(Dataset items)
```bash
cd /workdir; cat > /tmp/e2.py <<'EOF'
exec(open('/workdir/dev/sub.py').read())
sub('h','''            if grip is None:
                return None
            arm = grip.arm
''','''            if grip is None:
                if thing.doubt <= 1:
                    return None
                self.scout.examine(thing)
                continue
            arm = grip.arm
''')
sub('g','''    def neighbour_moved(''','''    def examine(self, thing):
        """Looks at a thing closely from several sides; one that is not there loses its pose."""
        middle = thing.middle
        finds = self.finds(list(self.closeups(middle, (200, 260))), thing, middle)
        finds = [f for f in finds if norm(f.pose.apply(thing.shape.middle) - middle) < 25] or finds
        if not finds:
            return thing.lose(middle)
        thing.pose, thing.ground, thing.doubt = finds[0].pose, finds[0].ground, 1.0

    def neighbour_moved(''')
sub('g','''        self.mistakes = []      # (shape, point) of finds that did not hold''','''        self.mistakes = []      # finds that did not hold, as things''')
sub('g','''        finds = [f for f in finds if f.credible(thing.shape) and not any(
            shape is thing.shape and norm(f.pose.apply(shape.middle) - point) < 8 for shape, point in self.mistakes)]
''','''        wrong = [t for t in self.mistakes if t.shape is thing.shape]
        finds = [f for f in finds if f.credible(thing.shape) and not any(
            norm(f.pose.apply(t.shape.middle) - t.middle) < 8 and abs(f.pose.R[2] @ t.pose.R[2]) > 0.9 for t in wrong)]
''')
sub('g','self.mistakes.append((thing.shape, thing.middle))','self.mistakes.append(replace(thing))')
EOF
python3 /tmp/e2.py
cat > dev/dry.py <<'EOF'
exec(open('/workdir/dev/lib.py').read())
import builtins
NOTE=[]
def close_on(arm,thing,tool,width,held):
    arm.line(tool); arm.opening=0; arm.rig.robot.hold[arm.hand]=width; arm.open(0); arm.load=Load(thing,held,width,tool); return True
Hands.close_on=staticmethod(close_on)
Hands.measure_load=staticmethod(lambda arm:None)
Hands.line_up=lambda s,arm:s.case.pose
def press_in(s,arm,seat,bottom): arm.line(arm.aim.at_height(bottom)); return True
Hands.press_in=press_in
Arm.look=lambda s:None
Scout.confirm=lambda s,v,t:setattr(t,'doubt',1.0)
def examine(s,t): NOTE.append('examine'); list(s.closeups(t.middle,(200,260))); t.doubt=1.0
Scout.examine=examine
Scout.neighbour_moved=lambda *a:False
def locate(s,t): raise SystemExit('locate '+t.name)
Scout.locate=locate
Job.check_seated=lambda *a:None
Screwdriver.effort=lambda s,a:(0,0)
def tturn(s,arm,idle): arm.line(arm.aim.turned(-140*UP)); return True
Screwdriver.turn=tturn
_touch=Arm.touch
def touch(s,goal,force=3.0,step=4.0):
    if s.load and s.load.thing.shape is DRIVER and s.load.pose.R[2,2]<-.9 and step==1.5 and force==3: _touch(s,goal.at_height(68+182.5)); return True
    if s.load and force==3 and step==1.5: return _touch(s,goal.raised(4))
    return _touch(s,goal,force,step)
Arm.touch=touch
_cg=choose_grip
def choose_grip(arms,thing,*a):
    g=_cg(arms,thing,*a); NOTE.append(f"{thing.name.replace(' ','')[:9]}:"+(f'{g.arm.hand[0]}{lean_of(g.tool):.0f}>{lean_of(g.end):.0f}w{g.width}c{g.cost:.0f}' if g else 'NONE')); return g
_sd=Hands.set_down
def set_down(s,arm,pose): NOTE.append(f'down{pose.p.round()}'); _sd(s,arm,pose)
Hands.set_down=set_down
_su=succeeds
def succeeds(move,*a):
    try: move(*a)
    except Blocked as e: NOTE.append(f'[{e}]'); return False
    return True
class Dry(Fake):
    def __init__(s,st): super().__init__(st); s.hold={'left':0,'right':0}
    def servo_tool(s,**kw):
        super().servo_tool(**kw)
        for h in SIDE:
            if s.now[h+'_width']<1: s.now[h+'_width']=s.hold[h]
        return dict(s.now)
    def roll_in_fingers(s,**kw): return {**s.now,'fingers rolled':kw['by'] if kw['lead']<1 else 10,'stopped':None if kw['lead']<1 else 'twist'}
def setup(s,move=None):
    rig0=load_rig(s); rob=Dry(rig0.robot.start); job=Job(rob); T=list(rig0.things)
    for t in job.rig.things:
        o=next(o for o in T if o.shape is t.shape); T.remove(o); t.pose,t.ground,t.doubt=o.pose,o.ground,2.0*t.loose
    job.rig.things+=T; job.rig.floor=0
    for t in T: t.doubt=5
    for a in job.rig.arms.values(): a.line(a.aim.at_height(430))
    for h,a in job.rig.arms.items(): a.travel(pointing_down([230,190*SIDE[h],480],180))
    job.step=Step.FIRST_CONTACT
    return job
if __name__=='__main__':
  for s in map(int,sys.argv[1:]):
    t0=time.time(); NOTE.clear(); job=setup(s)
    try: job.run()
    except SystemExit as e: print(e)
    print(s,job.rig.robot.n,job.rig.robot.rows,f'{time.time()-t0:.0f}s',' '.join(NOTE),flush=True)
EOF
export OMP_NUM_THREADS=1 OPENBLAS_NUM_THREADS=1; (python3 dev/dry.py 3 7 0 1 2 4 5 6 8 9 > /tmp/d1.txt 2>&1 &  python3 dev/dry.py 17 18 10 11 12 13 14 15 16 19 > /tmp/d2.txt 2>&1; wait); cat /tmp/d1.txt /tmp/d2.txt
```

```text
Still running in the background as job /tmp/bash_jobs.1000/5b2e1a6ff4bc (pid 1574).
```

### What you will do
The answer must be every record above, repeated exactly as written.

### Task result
```bash
cd /workdir; cat > /tmp/e2.py <<'EOF'
exec(open('/workdir/dev/sub.py').read())
sub('h','''            if grip is None:
                return None
            arm = grip.arm
''','''            if grip is None:
                if thing.doubt <= 1:
                    return None
                self.scout.examine(thing)
                continue
            arm = grip.arm
''')
sub('g','''    def neighbour_moved(''','''    def examine(self, thing):
        """Looks at a thing closely from several sides; one that is not there loses its pose."""
        middle = thing.middle
        finds = self.finds(list(self.closeups(middle, (200, 260))), thing, middle)
        finds = [f for f in finds if norm(f.pose.apply(thing.shape.middle) - middle) < 25] or finds
        if not finds:
            return thing.lose(middle)
        thing.pose, thing.ground, thing.doubt = finds[0].pose, finds[0].ground, 1.0

    def neighbour_moved(''')
sub('g','''        self.mistakes = []      # (shape, point) of finds that did not hold''','''        self.mistakes = []      # finds that did not hold, as things''')
sub('g','''        finds = [f for f in finds if f.credible(thing.shape) and not any(
            shape is thing.shape and norm(f.pose.apply(shape.middle) - point) < 8 for shape, point in self.mistakes)]
''','''        wrong = [t for t in self.mistakes if t.shape is thing.shape]
        finds = [f for f in finds if f.credible(thing.shape) and not any(
            norm(f.pose.apply(t.shape.middle) - t.middle) < 8 and abs(f.pose.R[2] @ t.pose.R[2]) > 0.9 for t in wrong)]
''')
sub('g','self.mistakes.append((thing.shape, thing.middle))','self.mistakes.append(replace(thing))')
EOF
python3 /tmp/e2.py
cat > dev/dry.py <<'EOF'
exec(open('/workdir/dev/lib.py').read())
import builtins
NOTE=[]
def close_on(arm,thing,tool,width,held):
    arm.line(tool); arm.opening=0; arm.rig.robot.hold[arm.hand]=width; arm.open(0); arm.load=Load(thing,held,width,tool); return True
Hands.close_on=staticmethod(close_on)
Hands.measure_load=staticmethod(lambda arm:None)
Hands.line_up=lambda s,arm:s.case.pose
def press_in(s,arm,seat,bottom): arm.line(arm.aim.at_height(bottom)); return True
Hands.press_in=press_in
Arm.look=lambda s:None
Scout.confirm=lambda s,v,t:setattr(t,'doubt',1.0)
def examine(s,t): NOTE.append('examine'); list(s.closeups(t.middle,(200,260))); t.doubt=1.0
Scout.examine=examine
Scout.neighbour_moved=lambda *a:False
def locate(s,t): raise SystemExit('locate '+t.name)
Scout.locate=locate
Job.check_seated=lambda *a:None
Screwdriver.effort=lambda s,a:(0,0)
def tturn(s,arm,idle): arm.line(arm.aim.turned(-140*UP)); return True
Screwdriver.turn=tturn
_touch=Arm.touch
def touch(s,goal,force=3.0,step=4.0):
    if s.load and s.load.thing.shape is DRIVER and s.load.pose.R[2,2]<-.9 and step==1.5 and force==3: _touch(s,goal.at_height(68+182.5)); return True
    if s.load and force==3 and step==1.5: return _touch(s,goal.raised(4))
    return _touch(s,goal,force,step)
Arm.touch=touch
_cg=choose_grip
def choose_grip(arms,thing,*a):
    g=_cg(arms,thing,*a); NOTE.append(f"{thing.name.replace(' ','')[:9]}:"+(f'{g.arm.hand[0]}{lean_of(g.tool):.0f}>{lean_of(g.end):.0f}w{g.width}c{g.cost:.0f}' if g else 'NONE')); return g
_sd=Hands.set_down
def set_down(s,arm,pose): NOTE.append(f'down{pose.p.round()}'); _sd(s,arm,pose)
Hands.set_down=set_down
_su=succeeds
def succeeds(move,*a):
    try: move(*a)
    except Blocked as e: NOTE.append(f'[{e}]'); return False
    return True
class Dry(Fake):
    def __init__(s,st): super().__init__(st); s.hold={'left':0,'right':0}
    def servo_tool(s,**kw):
        super().servo_tool(**kw)
        for h in SIDE:
            if s.now[h+'_width']<1: s.now[h+'_width']=s.hold[h]
        return dict(s.now)
    def roll_in_fingers(s,**kw): return {**s.now,'fingers rolled':kw['by'] if kw['lead']<1 else 10,'stopped':None if kw['lead']<1 else 'twist'}
def setup(s,move=None):
    rig0=load_rig(s); rob=Dry(rig0.robot.start); job=Job(rob); T=list(rig0.things)
    for t in job.rig.things:
        o=next(o for o in T if o.shape is t.shape); T.remove(o); t.pose,t.ground,t.doubt=o.pose,o.ground,2.0*t.loose
    job.rig.things+=T; job.rig.floor=0
    for t in T: t.doubt=5
    for a in job.rig.arms.values(): a.line(a.aim.at_height(430))
    for h,a in job.rig.arms.items(): a.travel(pointing_down([230,190*SIDE[h],480],180))
    job.step=Step.FIRST_CONTACT
    return job
if __name__=='__main__':
  for s in map(int,sys.argv[1:]):
    t0=time.time(); NOTE.clear(); job=setup(s)
    try: job.run()
    except SystemExit as e: print(e)
    print(s,job.rig.robot.n,job.rig.robot.rows,f'{time.time()-t0:.0f}s',' '.join(NOTE),flush=True)
EOF
export OMP_NUM_THREADS=1 OPENBLAS_NUM_THREADS=1; (python3 dev/dry.py 3 7 0 1 2 4 5 6 8 9 > /tmp/d1.txt 2>&1 &  python3 dev/dry.py 17 18 10 11 12 13 14 15 16 19 > /tmp/d2.txt 2>&1; wait); cat /tmp/d1.txt /tmp/d2.txt
```

```text
Still running in the background as job /tmp/bash_jobs.1000/5b2e1a6ff4bc (pid 1574).
```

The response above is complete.